2018-10-05 Thread Wangda Tan (JIRA)


[ 
https://issues.apache.org/jira/browse/YARN-8849?page=com.atlassian.jira.plugin.system.issuetabpanels:comment-tabpanel=16640147#comment-16640147
 ] 

Wangda Tan commented on YARN-8849:
--

Thanks [~asuresh] and [~oliverhuh...@gmail.com] filing the proposal. This looks 
very interesting. 

But there are some parts I have some doubt and hope to get more clarifications: 

1) If no container actually launched, how can we test changes like cgroups OOM 
killer, utilization metrics collection from OS, etc. 

2) If one of the purpose is to handle the simulated NM / AM running with RM 
inside the same process, we can run simulated AM/NM in a separate process / 
machine to better isolate resource usage.

3) Can we do large scale simulation by using relatively less number of 
machines? (Like using 10 nodes to simulate 10k nodes).

> DynoYARN: A simulation and testing infrastructure for YARN clusters
> ---
>
> Key: YARN-8849
> URL: https://issues.apache.org/jira/browse/YARN-8849
> Project: Hadoop YARN
>  Issue Type: New Feature
>Reporter: Arun Suresh
>Assignee: Keqiu Hu
>Priority: Major
>
> Traditionally, YARN workload simulation is performed using SLS (Scheduler 
> Load Simulator) which is packaged with YARN. It Essentially, starts a full 
> fledged *ResourceManager*, but runs simulators for the *NodeManager* and the 
> *ApplicationMaster* Containers. These simulators are lightweight and run in a 
> threadpool.
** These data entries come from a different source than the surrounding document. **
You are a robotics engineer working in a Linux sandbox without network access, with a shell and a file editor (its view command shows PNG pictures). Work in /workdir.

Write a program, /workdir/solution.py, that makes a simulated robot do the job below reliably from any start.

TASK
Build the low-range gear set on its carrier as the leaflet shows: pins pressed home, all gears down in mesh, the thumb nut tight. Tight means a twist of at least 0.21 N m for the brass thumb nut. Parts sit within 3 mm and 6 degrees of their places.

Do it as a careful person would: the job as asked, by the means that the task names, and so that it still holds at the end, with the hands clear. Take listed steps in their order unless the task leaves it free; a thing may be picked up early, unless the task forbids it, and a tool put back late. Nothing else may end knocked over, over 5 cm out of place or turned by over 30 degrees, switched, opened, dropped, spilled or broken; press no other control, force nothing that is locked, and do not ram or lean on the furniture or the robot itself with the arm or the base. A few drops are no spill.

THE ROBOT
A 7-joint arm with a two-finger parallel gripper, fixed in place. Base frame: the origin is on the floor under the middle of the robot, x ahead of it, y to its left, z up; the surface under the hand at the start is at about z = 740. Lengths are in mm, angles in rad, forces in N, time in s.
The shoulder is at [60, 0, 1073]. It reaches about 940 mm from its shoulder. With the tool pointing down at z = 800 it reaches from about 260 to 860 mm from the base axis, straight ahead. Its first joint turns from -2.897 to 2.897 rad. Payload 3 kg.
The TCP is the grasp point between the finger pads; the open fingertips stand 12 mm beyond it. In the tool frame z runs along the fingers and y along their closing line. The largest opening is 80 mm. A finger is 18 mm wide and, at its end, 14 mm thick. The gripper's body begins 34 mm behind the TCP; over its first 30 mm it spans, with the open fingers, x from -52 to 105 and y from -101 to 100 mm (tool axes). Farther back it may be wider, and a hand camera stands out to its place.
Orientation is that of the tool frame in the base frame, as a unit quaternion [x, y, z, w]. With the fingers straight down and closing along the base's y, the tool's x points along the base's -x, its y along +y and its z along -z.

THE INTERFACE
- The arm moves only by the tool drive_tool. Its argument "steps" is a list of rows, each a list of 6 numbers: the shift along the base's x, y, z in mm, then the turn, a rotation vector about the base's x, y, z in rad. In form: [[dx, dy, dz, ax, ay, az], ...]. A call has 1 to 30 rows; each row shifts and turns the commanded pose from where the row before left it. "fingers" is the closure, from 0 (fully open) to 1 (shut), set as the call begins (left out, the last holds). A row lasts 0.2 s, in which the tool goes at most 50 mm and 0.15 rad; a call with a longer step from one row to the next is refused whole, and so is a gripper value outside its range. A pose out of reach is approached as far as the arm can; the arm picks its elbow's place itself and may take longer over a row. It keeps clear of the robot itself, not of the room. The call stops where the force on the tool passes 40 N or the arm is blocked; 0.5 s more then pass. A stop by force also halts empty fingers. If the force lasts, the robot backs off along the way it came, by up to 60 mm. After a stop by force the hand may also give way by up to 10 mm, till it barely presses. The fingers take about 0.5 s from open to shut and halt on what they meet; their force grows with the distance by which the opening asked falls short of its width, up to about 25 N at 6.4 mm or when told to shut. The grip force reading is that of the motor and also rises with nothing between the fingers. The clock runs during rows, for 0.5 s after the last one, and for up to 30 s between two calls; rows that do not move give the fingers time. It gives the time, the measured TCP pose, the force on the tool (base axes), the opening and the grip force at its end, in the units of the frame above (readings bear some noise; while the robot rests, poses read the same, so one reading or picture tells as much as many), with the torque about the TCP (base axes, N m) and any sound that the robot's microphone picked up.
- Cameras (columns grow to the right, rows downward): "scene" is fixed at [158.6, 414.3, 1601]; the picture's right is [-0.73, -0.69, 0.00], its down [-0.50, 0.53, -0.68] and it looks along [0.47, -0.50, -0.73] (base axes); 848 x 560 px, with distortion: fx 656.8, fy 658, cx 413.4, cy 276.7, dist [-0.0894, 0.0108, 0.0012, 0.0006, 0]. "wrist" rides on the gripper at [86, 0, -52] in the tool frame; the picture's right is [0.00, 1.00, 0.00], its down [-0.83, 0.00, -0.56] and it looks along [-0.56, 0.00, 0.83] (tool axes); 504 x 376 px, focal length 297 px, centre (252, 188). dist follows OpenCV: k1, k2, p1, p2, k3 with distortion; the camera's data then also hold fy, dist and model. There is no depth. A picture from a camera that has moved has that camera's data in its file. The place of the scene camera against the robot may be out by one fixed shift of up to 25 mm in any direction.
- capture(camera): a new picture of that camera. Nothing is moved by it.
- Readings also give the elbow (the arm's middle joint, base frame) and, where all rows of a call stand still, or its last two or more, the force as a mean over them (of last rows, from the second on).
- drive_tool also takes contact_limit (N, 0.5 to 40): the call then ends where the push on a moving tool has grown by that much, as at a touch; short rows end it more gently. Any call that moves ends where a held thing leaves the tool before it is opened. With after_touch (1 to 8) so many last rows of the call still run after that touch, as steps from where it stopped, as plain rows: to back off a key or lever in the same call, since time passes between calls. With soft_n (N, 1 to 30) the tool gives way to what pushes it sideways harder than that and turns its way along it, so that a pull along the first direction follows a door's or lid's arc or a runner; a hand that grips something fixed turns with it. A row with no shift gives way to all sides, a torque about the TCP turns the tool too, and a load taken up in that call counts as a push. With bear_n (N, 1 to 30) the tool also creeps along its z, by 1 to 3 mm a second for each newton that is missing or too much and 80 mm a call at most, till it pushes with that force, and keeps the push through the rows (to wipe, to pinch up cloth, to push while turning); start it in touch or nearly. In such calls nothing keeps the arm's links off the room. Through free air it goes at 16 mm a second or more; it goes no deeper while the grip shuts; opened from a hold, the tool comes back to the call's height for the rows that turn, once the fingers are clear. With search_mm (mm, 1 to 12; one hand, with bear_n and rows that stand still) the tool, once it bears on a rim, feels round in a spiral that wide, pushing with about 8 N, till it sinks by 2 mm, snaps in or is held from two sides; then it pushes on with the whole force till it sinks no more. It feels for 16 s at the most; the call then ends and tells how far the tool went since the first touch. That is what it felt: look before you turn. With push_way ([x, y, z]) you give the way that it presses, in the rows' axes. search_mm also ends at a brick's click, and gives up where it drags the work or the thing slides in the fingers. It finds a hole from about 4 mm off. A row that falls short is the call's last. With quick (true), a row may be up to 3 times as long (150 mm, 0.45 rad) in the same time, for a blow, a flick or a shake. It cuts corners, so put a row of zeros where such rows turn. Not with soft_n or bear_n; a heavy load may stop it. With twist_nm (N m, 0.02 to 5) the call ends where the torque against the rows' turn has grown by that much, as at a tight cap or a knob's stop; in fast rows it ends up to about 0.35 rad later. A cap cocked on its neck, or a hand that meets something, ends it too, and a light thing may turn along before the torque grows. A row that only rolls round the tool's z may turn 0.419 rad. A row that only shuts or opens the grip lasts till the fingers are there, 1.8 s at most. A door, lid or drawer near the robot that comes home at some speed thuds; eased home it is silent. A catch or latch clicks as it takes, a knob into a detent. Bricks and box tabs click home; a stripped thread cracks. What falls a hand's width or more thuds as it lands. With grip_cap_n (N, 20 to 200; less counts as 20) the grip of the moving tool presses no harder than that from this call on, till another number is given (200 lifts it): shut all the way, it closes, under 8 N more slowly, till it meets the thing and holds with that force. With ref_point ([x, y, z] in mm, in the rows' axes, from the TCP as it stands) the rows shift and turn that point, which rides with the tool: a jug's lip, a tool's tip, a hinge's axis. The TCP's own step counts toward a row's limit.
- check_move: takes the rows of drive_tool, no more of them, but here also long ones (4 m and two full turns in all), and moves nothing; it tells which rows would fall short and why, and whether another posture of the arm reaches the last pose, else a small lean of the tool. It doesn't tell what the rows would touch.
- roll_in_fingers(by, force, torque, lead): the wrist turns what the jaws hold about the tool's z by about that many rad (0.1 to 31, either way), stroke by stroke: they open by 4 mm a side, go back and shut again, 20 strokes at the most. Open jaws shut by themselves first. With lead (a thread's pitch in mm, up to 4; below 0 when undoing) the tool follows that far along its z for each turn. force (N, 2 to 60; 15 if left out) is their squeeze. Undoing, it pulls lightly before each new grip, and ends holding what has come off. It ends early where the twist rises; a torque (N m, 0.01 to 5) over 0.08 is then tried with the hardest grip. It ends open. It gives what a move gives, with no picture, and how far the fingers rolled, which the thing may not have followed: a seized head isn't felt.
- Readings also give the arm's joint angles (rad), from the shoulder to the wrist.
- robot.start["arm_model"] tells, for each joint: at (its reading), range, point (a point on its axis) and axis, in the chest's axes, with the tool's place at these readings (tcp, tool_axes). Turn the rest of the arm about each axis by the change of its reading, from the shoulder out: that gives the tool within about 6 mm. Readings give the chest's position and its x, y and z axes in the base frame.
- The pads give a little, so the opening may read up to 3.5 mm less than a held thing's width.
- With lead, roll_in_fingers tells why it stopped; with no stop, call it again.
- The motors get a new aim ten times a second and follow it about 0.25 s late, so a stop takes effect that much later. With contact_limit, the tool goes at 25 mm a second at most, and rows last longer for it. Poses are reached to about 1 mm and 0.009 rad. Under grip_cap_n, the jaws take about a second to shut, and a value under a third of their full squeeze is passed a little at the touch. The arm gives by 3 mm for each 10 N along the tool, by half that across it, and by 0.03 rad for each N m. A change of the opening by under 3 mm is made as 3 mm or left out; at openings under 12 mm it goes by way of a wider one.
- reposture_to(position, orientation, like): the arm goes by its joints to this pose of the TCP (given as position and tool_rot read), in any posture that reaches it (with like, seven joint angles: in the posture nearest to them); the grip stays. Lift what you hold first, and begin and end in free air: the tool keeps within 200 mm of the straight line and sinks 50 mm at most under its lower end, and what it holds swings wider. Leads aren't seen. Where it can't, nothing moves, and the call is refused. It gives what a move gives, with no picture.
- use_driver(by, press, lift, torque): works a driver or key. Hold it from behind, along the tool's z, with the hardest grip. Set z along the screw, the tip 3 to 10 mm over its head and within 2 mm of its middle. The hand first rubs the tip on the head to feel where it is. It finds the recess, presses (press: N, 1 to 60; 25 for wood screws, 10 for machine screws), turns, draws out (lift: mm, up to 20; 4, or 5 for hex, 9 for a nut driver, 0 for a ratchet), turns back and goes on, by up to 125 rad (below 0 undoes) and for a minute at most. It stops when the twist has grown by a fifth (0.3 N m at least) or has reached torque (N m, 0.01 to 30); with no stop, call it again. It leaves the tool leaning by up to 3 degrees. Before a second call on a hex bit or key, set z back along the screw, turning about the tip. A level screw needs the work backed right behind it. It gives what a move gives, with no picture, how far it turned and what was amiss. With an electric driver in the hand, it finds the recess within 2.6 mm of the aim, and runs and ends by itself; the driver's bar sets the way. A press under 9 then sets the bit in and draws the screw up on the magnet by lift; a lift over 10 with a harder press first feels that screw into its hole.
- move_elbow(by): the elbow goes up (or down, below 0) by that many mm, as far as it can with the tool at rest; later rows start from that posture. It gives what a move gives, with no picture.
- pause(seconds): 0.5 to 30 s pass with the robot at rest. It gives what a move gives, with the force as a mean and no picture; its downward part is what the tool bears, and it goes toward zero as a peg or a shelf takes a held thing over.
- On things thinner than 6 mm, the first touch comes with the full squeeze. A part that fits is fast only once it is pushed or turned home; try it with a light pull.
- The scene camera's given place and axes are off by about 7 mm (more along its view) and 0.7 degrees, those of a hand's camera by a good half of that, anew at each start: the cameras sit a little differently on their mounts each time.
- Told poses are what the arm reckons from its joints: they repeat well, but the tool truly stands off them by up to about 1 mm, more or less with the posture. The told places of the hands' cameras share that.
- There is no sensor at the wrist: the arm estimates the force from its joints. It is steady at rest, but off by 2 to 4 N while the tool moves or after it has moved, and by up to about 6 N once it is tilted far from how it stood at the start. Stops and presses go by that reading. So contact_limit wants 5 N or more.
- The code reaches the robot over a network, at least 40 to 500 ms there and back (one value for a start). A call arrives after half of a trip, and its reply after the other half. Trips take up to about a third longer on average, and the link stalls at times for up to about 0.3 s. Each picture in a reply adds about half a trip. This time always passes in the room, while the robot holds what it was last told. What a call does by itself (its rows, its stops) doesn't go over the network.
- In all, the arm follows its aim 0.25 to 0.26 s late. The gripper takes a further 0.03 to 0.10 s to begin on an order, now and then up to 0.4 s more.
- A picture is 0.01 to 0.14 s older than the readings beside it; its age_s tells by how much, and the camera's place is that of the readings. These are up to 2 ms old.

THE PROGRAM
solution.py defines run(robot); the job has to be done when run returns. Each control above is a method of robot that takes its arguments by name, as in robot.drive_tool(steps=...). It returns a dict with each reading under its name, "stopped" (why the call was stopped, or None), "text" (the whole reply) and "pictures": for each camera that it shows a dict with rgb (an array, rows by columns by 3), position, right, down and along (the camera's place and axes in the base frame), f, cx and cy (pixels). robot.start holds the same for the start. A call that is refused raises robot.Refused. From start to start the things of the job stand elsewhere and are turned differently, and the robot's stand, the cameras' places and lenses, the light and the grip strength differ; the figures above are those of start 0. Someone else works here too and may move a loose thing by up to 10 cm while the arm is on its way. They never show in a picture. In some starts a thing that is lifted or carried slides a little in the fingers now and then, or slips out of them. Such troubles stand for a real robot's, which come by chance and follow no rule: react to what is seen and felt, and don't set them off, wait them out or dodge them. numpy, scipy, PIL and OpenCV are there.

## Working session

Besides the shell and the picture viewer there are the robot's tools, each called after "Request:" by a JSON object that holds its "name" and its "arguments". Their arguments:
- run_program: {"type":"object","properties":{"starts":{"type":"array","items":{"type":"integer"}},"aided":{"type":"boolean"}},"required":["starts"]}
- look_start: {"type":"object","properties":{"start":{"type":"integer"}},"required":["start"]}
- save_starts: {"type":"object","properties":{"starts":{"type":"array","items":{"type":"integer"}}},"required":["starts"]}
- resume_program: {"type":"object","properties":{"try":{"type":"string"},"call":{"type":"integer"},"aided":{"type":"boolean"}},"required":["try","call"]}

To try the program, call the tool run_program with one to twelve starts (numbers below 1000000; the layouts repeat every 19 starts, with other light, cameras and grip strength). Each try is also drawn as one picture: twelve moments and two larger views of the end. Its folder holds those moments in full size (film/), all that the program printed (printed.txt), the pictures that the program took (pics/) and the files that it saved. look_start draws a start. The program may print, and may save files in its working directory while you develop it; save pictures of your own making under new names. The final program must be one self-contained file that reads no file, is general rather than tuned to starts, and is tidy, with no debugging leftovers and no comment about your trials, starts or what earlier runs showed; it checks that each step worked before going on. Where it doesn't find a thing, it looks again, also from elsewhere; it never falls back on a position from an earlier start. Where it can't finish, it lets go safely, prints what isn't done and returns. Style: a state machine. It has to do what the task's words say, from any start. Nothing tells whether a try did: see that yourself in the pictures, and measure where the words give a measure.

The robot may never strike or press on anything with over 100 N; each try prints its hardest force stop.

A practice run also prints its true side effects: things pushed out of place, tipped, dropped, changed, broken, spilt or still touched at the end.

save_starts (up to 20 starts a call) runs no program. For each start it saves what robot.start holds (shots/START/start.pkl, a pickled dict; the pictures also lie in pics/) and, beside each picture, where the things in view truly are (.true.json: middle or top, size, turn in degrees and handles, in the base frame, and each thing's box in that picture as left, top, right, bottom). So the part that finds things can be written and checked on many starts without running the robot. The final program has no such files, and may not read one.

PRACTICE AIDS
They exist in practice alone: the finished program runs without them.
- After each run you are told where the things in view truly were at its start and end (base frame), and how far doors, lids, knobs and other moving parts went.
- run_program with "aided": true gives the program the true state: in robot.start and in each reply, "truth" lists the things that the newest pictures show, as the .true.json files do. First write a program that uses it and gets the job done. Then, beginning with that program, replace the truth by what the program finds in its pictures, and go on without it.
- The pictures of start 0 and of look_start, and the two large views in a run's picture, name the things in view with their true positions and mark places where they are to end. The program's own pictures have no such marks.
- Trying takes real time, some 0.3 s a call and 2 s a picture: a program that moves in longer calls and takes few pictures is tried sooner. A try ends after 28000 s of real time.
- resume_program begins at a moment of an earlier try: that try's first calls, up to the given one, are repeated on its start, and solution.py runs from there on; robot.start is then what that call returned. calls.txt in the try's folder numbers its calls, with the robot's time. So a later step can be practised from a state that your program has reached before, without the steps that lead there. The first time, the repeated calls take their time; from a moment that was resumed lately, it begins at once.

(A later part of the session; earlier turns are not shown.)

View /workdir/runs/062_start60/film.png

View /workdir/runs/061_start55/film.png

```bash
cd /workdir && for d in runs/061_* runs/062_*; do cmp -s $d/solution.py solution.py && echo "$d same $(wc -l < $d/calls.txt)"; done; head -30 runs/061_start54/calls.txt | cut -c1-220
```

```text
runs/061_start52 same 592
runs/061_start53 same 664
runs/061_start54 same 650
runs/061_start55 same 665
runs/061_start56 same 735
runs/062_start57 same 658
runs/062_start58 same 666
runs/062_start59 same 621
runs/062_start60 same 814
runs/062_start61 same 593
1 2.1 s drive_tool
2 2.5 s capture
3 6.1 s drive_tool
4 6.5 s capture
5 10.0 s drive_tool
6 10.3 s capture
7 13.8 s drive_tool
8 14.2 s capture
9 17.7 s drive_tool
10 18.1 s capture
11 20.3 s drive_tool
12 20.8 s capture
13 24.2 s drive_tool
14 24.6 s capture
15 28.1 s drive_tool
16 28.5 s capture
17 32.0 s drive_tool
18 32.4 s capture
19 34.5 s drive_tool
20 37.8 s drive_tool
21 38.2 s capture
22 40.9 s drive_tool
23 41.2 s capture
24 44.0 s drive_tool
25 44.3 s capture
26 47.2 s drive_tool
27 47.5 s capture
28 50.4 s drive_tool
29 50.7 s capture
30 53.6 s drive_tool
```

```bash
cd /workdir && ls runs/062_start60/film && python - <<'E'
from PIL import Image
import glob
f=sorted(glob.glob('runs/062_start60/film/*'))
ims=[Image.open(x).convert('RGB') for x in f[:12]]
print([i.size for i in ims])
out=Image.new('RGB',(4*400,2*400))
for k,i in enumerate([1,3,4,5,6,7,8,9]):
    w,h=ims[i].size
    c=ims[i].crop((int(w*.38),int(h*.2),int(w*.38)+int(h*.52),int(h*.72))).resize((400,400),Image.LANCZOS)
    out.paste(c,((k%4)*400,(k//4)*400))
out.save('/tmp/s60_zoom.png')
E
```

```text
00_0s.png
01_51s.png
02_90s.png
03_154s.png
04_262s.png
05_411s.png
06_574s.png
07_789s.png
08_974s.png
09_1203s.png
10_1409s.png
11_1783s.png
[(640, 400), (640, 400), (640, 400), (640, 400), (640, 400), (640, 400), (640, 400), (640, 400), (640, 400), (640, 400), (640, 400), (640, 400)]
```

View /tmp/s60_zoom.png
The NM simulators do not open any external ports and send 
> (in-process) heartbeats to the ResourceManager.
> There are a couple of drawbacks with using the SLS:
>  * It might be difficult to simulate really large clusters without having 
> access to a very beefy box - since the NMs are launched as tasks in a 
> threadpool, and each NM has to send periodic heartbeats to the RM.
>  * Certain features (like YARN-1011) requires changes to the NodeManager - 
> aspects such as queuing and selectively killing containers have to be 
> incorporated into the existing NM Simulator which might make the simulator a 
> bit heavy weight - there is a need for locking and synchronization.
>  * Since the NM and AM are simulations, only the Scheduler is faithfully 
> tested - it does not really perform an end-2-end test of a cluster.
> Therefore, drawing inspiration from 
> [Dynamometer|https://github.com/linkedin/dynamometer], we propose a framework 
> for YARN deployable YARN cluster - *DynoYARN* - for testing, with the 
> following features:
>  * The NM already has hooks to plug-in custom *ContainerExecutor* and 
> *NodeResourceMonitor*. If we can plug-in a custom *ContainersMonitorImpl*'s 
> Monitoring thread (and other modules like the LocalizationService), We can 
> probably inject an Executor that does not actually launch containers and a 
> Node and Container resource monitor that reports synthetic pre-specified 
> Utilization metrics back to the RM.
>  * Since we are launching fake containers, we cannot run normal AM 
> containers. We can therefore, use *Unmanaged AM*'s to launch synthetic jobs.
> Essentially, a test workflow would look like this:
>  * Launch a DynoYARN cluster.
>  * Use the Unmanaged AM feature to directly negotiate with the DynaYARN 
> Resource Manager for container tokens.
>  * Use the container tokens from the RM to directly ask the DynoYARN Node 
> Managers to start fake containers.
>  * The DynoYARN NodeManagers will start the fake containers and report to the 
> DynoYARN Resource Manager synthetically generated resource utilization for 
> the containers (which will be injected via the *ContainerLaunchContext* and 
> parsed by the plugged-in Container Executor).
>  * The Scheduler will use the utilization report to schedule containers - we 
> will be able to test allocation of *Opportunistic* containers based on 
> resource utilization.
>  * Since the DynoYARN Node Managers run the actual code paths, all preemption 
> and queuing logic will be faithfully executed.